她倆氣場不合,見面說了不到幾句,就又打了一場。
這次姬霜沒有放出精神體助陣,銀狐也沒有召喚機甲跑路。
純粹的赤手搏斗,招招直擊命門。誰也沒有放水,全都精神緊張。
你來我往一番,姬霜占了上風,把對手壓制在地上。
“您、哈啊、用的力氣太大了,我好痛啊……”
銀狐委委屈屈,抱怨著被打傷的部位有多么疼。
“別叫。怕痛還敢挑事,賤不賤啊?乖乖上法庭認罪,說不定還能減刑。
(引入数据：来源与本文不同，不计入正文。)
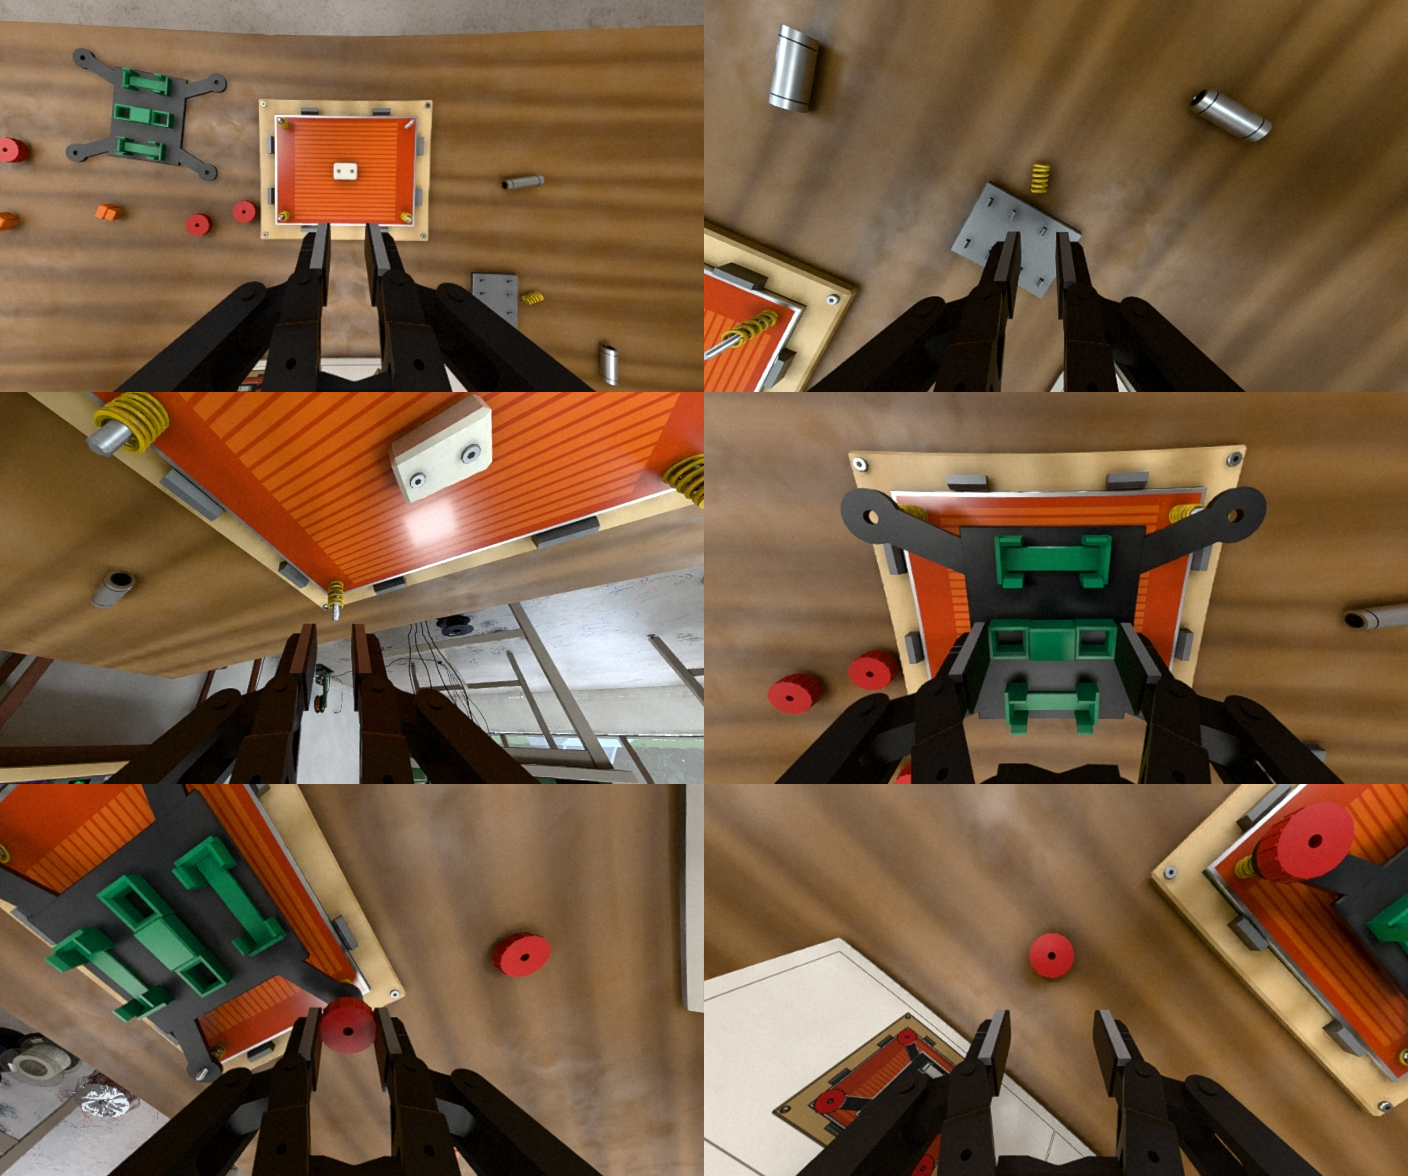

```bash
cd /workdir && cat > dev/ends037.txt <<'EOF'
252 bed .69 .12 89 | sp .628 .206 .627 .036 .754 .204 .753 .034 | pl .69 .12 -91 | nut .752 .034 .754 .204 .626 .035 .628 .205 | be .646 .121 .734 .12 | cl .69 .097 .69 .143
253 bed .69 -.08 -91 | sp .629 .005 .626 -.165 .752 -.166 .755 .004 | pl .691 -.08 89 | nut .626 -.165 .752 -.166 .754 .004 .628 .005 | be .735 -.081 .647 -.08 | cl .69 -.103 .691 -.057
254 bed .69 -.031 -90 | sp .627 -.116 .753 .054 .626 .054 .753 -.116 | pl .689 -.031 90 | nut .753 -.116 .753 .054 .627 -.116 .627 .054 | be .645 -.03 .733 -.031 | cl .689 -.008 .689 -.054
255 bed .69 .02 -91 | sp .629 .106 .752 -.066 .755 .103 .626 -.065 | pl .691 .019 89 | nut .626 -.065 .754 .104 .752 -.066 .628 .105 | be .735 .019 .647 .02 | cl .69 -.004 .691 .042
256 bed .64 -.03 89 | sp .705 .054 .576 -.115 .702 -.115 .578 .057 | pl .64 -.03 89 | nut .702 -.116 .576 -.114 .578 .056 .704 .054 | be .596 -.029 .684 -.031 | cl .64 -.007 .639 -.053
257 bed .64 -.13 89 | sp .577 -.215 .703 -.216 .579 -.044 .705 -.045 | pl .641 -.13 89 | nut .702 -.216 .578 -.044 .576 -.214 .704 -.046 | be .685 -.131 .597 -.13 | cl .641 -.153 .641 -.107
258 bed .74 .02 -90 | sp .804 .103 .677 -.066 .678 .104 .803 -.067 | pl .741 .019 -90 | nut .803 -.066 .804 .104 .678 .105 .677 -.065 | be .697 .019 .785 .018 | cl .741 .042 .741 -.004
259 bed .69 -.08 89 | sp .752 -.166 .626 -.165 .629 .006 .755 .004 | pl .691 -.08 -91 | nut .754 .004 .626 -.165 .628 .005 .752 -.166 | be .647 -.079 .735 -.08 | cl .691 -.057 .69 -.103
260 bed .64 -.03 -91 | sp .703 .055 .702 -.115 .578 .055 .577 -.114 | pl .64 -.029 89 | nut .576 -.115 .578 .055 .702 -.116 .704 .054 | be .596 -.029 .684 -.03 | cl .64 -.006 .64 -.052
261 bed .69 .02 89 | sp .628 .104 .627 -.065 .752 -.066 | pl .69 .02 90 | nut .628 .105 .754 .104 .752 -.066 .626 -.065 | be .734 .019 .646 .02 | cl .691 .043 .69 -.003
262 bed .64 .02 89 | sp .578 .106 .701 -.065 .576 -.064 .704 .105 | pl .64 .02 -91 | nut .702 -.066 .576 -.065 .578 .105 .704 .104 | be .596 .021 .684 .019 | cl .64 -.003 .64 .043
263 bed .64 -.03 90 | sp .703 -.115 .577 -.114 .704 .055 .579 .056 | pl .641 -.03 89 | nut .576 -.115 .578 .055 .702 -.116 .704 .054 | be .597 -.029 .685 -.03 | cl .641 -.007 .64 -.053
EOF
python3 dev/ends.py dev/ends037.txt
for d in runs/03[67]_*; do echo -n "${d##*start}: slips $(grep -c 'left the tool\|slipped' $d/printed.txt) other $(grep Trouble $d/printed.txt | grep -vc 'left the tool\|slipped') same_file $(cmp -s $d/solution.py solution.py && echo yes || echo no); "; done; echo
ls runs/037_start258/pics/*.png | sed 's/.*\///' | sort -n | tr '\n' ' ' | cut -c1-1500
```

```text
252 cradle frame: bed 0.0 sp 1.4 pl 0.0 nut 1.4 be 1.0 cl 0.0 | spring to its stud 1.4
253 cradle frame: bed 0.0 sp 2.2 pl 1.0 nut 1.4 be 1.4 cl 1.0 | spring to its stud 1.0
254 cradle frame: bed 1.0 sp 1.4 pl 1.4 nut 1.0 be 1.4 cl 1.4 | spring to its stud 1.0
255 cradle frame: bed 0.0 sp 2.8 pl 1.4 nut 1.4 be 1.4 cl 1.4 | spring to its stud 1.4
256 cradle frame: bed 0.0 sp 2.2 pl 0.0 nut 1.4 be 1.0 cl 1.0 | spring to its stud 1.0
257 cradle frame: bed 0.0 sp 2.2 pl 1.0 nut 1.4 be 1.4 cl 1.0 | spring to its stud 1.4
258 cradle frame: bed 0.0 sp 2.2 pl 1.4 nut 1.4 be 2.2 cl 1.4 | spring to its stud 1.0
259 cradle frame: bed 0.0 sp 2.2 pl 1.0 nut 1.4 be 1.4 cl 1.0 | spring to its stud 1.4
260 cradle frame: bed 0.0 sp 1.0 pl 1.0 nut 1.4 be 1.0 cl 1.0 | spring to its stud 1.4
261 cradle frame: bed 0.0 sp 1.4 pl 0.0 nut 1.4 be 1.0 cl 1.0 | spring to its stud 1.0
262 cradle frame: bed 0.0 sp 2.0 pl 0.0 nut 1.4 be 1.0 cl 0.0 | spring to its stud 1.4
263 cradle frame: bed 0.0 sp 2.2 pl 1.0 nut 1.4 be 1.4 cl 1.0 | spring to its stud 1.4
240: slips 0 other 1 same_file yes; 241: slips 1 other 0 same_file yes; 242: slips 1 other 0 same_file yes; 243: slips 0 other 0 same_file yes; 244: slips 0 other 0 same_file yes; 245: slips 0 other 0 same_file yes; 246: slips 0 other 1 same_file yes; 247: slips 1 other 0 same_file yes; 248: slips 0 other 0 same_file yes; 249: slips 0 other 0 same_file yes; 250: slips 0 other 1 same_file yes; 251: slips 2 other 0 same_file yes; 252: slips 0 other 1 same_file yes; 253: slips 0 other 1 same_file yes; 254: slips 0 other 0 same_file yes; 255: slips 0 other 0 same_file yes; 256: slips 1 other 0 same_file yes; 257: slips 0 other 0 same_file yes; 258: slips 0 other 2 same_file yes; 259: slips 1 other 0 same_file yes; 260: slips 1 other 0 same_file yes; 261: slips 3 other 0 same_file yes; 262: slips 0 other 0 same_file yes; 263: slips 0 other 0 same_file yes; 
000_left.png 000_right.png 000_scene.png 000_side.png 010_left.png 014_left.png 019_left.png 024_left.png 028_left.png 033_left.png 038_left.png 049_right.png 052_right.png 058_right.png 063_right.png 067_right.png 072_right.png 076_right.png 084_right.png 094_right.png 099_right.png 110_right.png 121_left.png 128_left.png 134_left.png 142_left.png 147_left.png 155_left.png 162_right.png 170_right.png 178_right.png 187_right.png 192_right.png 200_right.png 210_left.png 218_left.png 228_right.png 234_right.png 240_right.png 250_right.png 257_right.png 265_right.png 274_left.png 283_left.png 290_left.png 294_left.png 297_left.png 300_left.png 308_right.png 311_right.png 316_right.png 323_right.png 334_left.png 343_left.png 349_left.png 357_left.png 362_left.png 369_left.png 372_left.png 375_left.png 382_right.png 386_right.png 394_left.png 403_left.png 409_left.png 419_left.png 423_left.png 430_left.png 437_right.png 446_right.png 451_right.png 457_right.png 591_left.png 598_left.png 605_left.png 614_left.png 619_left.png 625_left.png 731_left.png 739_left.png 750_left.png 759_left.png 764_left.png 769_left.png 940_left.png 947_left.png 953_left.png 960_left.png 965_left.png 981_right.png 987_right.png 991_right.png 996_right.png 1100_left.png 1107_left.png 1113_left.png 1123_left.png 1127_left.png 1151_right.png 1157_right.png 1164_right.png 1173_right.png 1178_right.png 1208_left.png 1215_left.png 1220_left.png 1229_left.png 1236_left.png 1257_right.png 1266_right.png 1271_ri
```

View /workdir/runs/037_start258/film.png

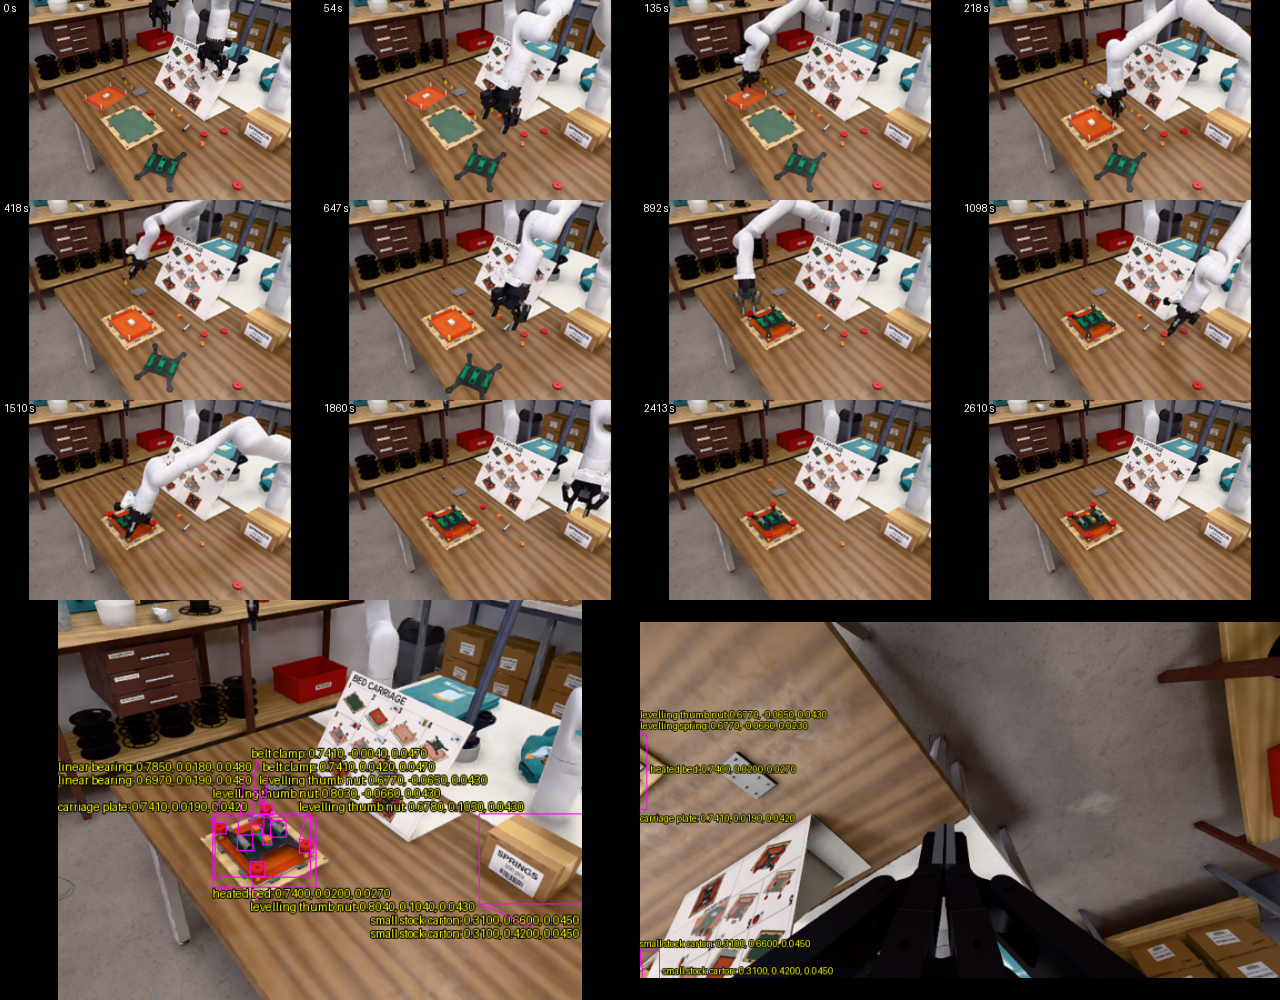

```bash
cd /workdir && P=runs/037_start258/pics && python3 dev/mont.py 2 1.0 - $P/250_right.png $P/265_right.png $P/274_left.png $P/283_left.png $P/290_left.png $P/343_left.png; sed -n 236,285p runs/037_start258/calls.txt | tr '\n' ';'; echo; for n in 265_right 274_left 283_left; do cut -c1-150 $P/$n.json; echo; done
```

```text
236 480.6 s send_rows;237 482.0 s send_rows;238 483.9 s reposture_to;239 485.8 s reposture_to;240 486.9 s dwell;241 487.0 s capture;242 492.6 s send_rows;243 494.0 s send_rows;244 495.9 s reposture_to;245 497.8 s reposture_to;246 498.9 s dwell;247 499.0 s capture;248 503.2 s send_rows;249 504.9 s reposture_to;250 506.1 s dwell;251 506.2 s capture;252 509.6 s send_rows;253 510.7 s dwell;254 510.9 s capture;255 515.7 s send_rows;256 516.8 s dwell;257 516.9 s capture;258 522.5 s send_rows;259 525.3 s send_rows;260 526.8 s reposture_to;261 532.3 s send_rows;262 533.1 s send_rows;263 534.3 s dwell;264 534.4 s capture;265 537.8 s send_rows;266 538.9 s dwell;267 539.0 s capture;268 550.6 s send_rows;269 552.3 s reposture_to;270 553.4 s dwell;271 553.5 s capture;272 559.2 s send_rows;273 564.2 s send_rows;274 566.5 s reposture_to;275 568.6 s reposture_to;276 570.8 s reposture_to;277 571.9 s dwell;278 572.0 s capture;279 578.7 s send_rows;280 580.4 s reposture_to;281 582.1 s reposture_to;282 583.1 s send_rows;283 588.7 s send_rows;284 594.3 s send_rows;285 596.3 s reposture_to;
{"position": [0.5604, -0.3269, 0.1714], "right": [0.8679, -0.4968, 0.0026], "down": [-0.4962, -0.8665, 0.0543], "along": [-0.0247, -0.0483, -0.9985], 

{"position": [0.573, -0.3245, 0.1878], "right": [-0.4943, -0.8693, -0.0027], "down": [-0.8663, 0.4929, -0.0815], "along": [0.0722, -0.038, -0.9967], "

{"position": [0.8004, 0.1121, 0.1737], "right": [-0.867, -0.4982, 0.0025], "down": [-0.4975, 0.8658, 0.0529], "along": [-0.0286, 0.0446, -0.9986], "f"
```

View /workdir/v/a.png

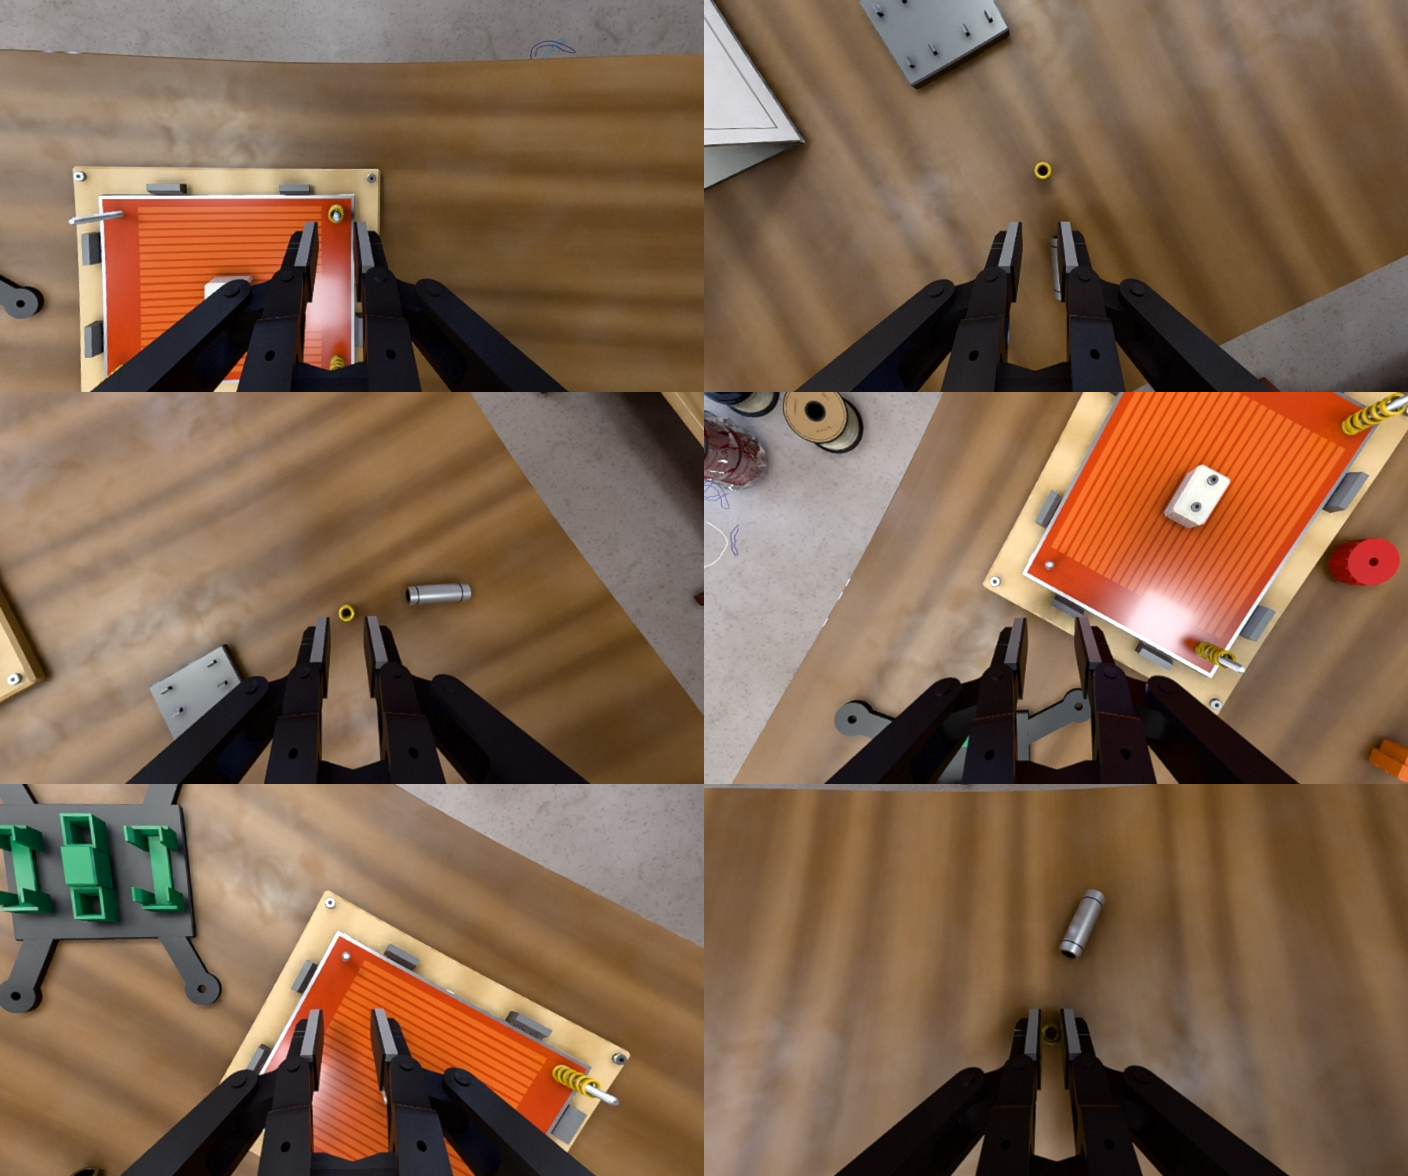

”
姬霜扳著女人的胳膊,用腿別住她的腿,防止她逃跑,也不給她反擊的機會。
勝利的天平已然偏向一端。
但是在最后,姬將軍即將獲勝之際,銀狐再一次耍了陰招。
她偏了偏頭,使面具脫落,然后猛然抬起上半身,含住了姬將軍的唇。
姬霜猝不及防,被她把舌頭伸進來了。兩人交換了一個短促卻黏膩的吻。
“呸呸呸、呸呸呸——”
姬霜惡心壞了,哪還有心思壓著這壞女人打?
生怕沾上臟東西似的,她彈跳起來,把身體挪開了。
“嘻嘻,嘻嘻嘻……”
銀狐不忙著逃離現場,捂住脫臼的胳膊,又開始偷腥貓式的笑。
仿佛占了多大的便宜,她笑得眉眼彎彎,灰眸賊兮兮地亂轉,看著就讓人來氣。
“呸、呸呸!”
姬霜差點當場就把胃袋倒空了。
胸*口堵塞得發慌,她無論怎么吐口水,都揮不去那股濃重的煩悶感。
且不說她有深愛的伴侶了,就算沒有,她也不會喜歡和罄竹難書的罪犯親近。
被強吻,罔顧自身意愿地接觸對方分泌的唾液,更是惡心中的惡心,害她腦瓜子嗡嗡的。
趁她干嘔沒空還口,銀狐還在挑釁,挑釁個沒完了:
“有那么討厭嗎?我可是對您情根深種呢。對送上門來的愛慕者,不說句感謝,也不必吐給我看吧?”
姬霜抬起頭,銳利的視線針刺一般扎向躺在地上的女人,周身冷氣直冒,殺了她的心都有了。